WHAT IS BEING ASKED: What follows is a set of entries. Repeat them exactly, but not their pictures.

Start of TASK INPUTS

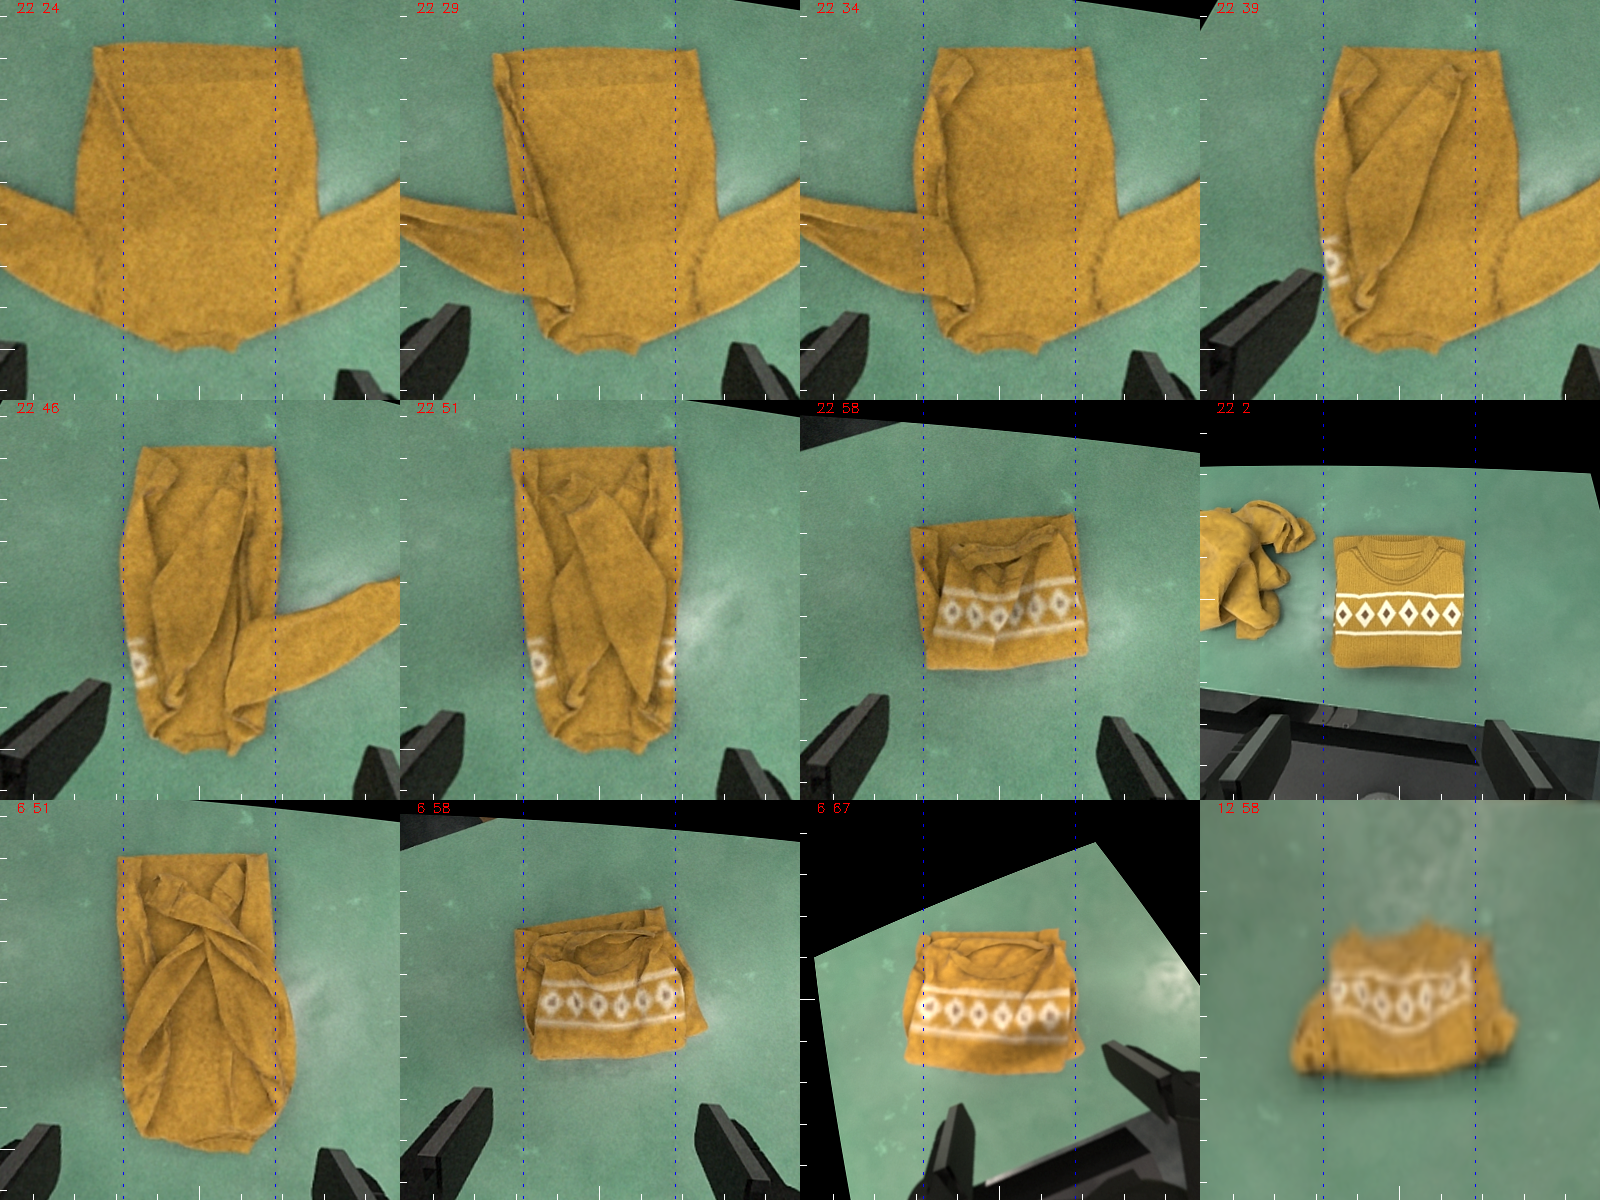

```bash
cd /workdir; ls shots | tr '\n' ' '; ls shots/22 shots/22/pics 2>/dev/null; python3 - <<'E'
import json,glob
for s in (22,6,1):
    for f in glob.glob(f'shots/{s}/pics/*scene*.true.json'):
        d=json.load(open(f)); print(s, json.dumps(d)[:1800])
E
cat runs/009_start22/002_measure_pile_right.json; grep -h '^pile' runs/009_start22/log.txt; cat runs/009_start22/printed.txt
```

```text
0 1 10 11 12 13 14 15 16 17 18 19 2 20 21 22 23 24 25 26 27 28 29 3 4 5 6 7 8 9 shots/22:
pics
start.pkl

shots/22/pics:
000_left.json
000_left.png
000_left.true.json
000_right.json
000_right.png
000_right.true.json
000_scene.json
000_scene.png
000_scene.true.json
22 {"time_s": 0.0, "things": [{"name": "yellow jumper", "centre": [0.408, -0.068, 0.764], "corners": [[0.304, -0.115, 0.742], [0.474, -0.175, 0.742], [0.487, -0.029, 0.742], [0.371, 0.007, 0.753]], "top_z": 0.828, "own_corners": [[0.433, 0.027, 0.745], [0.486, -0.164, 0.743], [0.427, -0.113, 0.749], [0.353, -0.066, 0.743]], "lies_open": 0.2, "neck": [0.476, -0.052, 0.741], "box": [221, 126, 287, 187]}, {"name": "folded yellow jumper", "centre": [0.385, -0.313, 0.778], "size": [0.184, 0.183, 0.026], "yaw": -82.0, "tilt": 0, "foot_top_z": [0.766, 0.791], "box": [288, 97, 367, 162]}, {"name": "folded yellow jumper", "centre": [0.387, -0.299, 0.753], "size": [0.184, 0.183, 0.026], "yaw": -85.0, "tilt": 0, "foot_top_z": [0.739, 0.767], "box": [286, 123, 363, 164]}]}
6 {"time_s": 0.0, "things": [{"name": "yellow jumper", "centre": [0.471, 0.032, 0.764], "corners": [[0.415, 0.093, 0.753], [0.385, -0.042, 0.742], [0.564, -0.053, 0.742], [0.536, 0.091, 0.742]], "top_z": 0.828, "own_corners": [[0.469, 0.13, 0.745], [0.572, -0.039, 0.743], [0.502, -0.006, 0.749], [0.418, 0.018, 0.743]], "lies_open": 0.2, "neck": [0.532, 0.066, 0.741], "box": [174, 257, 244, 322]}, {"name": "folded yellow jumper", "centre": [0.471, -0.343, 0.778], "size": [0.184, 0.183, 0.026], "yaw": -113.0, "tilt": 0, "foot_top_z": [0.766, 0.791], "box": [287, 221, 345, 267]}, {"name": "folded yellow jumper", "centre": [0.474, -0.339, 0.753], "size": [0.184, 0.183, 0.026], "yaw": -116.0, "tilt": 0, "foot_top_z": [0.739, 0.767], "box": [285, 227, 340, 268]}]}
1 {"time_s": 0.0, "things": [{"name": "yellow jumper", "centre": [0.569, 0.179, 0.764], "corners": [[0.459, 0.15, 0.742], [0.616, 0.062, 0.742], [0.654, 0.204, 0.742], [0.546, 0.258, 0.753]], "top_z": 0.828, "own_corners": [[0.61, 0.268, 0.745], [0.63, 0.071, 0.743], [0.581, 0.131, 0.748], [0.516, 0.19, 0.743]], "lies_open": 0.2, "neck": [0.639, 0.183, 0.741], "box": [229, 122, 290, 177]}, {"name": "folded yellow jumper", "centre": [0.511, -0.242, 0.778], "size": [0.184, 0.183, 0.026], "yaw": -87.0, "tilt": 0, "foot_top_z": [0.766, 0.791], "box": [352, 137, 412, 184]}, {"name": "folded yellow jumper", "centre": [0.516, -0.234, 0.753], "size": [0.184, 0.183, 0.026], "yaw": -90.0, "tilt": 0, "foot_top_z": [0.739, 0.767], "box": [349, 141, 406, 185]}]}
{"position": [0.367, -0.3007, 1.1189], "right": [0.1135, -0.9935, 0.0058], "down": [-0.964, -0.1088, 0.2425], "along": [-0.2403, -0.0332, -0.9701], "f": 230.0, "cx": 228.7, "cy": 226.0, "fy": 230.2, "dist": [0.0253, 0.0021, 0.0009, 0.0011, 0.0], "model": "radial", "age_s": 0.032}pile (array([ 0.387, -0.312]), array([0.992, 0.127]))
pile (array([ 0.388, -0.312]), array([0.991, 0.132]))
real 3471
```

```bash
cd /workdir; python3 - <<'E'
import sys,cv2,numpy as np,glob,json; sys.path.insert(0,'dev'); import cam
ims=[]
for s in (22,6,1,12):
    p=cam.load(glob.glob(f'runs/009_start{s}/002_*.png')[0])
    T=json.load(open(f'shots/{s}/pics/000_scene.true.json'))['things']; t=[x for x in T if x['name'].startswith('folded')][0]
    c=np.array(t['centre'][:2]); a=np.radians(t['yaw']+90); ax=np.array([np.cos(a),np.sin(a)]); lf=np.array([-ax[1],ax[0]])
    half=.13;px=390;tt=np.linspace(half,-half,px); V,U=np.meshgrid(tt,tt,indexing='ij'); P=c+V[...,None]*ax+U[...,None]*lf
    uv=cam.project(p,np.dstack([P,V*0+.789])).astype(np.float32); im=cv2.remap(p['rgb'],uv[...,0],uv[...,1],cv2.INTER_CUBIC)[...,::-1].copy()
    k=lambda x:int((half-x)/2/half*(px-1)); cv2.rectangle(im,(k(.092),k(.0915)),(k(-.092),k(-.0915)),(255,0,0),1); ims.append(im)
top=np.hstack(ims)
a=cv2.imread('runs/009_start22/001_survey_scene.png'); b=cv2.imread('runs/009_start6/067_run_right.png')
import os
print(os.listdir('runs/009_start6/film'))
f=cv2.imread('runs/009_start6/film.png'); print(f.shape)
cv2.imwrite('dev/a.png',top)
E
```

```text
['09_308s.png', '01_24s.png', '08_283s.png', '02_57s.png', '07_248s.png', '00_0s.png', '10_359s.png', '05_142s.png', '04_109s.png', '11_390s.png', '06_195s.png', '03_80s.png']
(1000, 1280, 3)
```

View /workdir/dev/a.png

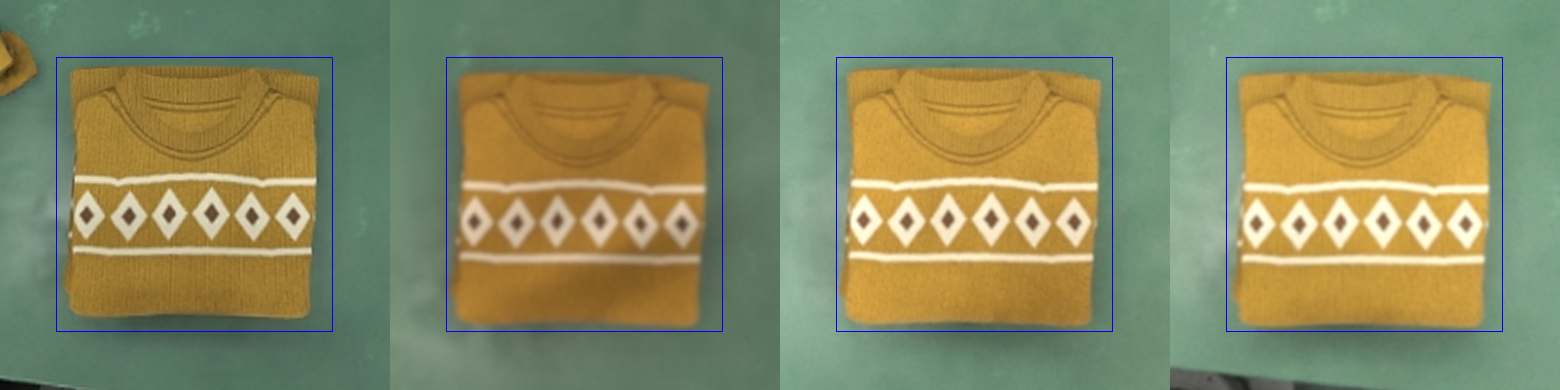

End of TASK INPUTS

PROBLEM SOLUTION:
```bash
cd /workdir; ls shots | tr '\n' ' '; ls shots/22 shots/22/pics 2>/dev/null; python3 - <<'E'
import json,glob
for s in (22,6,1):
    for f in glob.glob(f'shots/{s}/pics/*scene*.true.json'):
        d=json.load(open(f)); print(s, json.dumps(d)[:1800])
E
cat runs/009_start22/002_measure_pile_right.json; grep -h '^pile' runs/009_start22/log.txt; cat runs/009_start22/printed.txt
```

```text
0 1 10 11 12 13 14 15 16 17 18 19 2 20 21 22 23 24 25 26 27 28 29 3 4 5 6 7 8 9 shots/22:
pics
start.pkl

shots/22/pics:
000_left.json
000_left.png
000_left.true.json
000_right.json
000_right.png
000_right.true.json
000_scene.json
000_scene.png
000_scene.true.json
22 {"time_s": 0.0, "things": [{"name": "yellow jumper", "centre": [0.408, -0.068, 0.764], "corners": [[0.304, -0.115, 0.742], [0.474, -0.175, 0.742], [0.487, -0.029, 0.742], [0.371, 0.007, 0.753]], "top_z": 0.828, "own_corners": [[0.433, 0.027, 0.745], [0.486, -0.164, 0.743], [0.427, -0.113, 0.749], [0.353, -0.066, 0.743]], "lies_open": 0.2, "neck": [0.476, -0.052, 0.741], "box": [221, 126, 287, 187]}, {"name": "folded yellow jumper", "centre": [0.385, -0.313, 0.778], "size": [0.184, 0.183, 0.026], "yaw": -82.0, "tilt": 0, "foot_top_z": [0.766, 0.791], "box": [288, 97, 367, 162]}, {"name": "folded yellow jumper", "centre": [0.387, -0.299, 0.753], "size": [0.184, 0.183, 0.026], "yaw": -85.0, "tilt": 0, "foot_top_z": [0.739, 0.767], "box": [286, 123, 363, 164]}]}
6 {"time_s": 0.0, "things": [{"name": "yellow jumper", "centre": [0.471, 0.032, 0.764], "corners": [[0.415, 0.093, 0.753], [0.385, -0.042, 0.742], [0.564, -0.053, 0.742], [0.536, 0.091, 0.742]], "top_z": 0.828, "own_corners": [[0.469, 0.13, 0.745], [0.572, -0.039, 0.743], [0.502, -0.006, 0.749], [0.418, 0.018, 0.743]], "lies_open": 0.2, "neck": [0.532, 0.066, 0.741], "box": [174, 257, 244, 322]}, {"name": "folded yellow jumper", "centre": [0.471, -0.343, 0.778], "size": [0.184, 0.183, 0.026], "yaw": -113.0, "tilt": 0, "foot_top_z": [0.766, 0.791], "box": [287, 221, 345, 267]}, {"name": "folded yellow jumper", "centre": [0.474, -0.339, 0.753], "size": [0.184, 0.183, 0.026], "yaw": -116.0, "tilt": 0, "foot_top_z": [0.739, 0.767], "box": [285, 227, 340, 268]}]}
1 {"time_s": 0.0, "things": [{"name": "yellow jumper", "centre": [0.569, 0.179, 0.764], "corners": [[0.459, 0.15, 0.742], [0.616, 0.062, 0.742], [0.654, 0.204, 0.742], [0.546, 0.258, 0.753]], "top_z": 0.828, "own_corners": [[0.61, 0.268, 0.745], [0.63, 0.071, 0.743], [0.581, 0.131, 0.748], [0.516, 0.19, 0.743]], "lies_open": 0.2, "neck": [0.639, 0.183, 0.741], "box": [229, 122, 290, 177]}, {"name": "folded yellow jumper", "centre": [0.511, -0.242, 0.778], "size": [0.184, 0.183, 0.026], "yaw": -87.0, "tilt": 0, "foot_top_z": [0.766, 0.791], "box": [352, 137, 412, 184]}, {"name": "folded yellow jumper", "centre": [0.516, -0.234, 0.753], "size": [0.184, 0.183, 0.026], "yaw": -90.0, "tilt": 0, "foot_top_z": [0.739, 0.767], "box": [349, 141, 406, 185]}]}
{"position": [0.367, -0.3007, 1.1189], "right": [0.1135, -0.9935, 0.0058], "down": [-0.964, -0.1088, 0.2425], "along": [-0.2403, -0.0332, -0.9701], "f": 230.0, "cx": 228.7, "cy": 226.0, "fy": 230.2, "dist": [0.0253, 0.0021, 0.0009, 0.0011, 0.0], "model": "radial", "age_s": 0.032}pile (array([ 0.387, -0.312]), array([0.992, 0.127]))
pile (array([ 0.388, -0.312]), array([0.991, 0.132]))
real 3471
```

```bash
cd /workdir; python3 - <<'E'
import sys,cv2,numpy as np,glob,json; sys.path.insert(0,'dev'); import cam
ims=[]
for s in (22,6,1,12):
    p=cam.load(glob.glob(f'runs/009_start{s}/002_*.png')[0])
    T=json.load(open(f'shots/{s}/pics/000_scene.true.json'))['things']; t=[x for x in T if x['name'].startswith('folded')][0]
    c=np.array(t['centre'][:2]); a=np.radians(t['yaw']+90); ax=np.array([np.cos(a),np.sin(a)]); lf=np.array([-ax[1],ax[0]])
    half=.13;px=390;tt=np.linspace(half,-half,px); V,U=np.meshgrid(tt,tt,indexing='ij'); P=c+V[...,None]*ax+U[...,None]*lf
    uv=cam.project(p,np.dstack([P,V*0+.789])).astype(np.float32); im=cv2.remap(p['rgb'],uv[...,0],uv[...,1],cv2.INTER_CUBIC)[...,::-1].copy()
    k=lambda x:int((half-x)/2/half*(px-1)); cv2.rectangle(im,(k(.092),k(.0915)),(k(-.092),k(-.0915)),(255,0,0),1); ims.append(im)
top=np.hstack(ims)
a=cv2.imread('runs/009_start22/001_survey_scene.png'); b=cv2.imread('runs/009_start6/067_run_right.png')
import os
print(os.listdir('runs/009_start6/film'))
f=cv2.imread('runs/009_start6/film.png'); print(f.shape)
cv2.imwrite('dev/a.png',top)
E
```

```text
['09_308s.png', '01_24s.png', '08_283s.png', '02_57s.png', '07_248s.png', '00_0s.png', '10_359s.png', '05_142s.png', '04_109s.png', '11_390s.png', '06_195s.png', '03_80s.png']
(1000, 1280, 3)
```

View /workdir/dev/a.png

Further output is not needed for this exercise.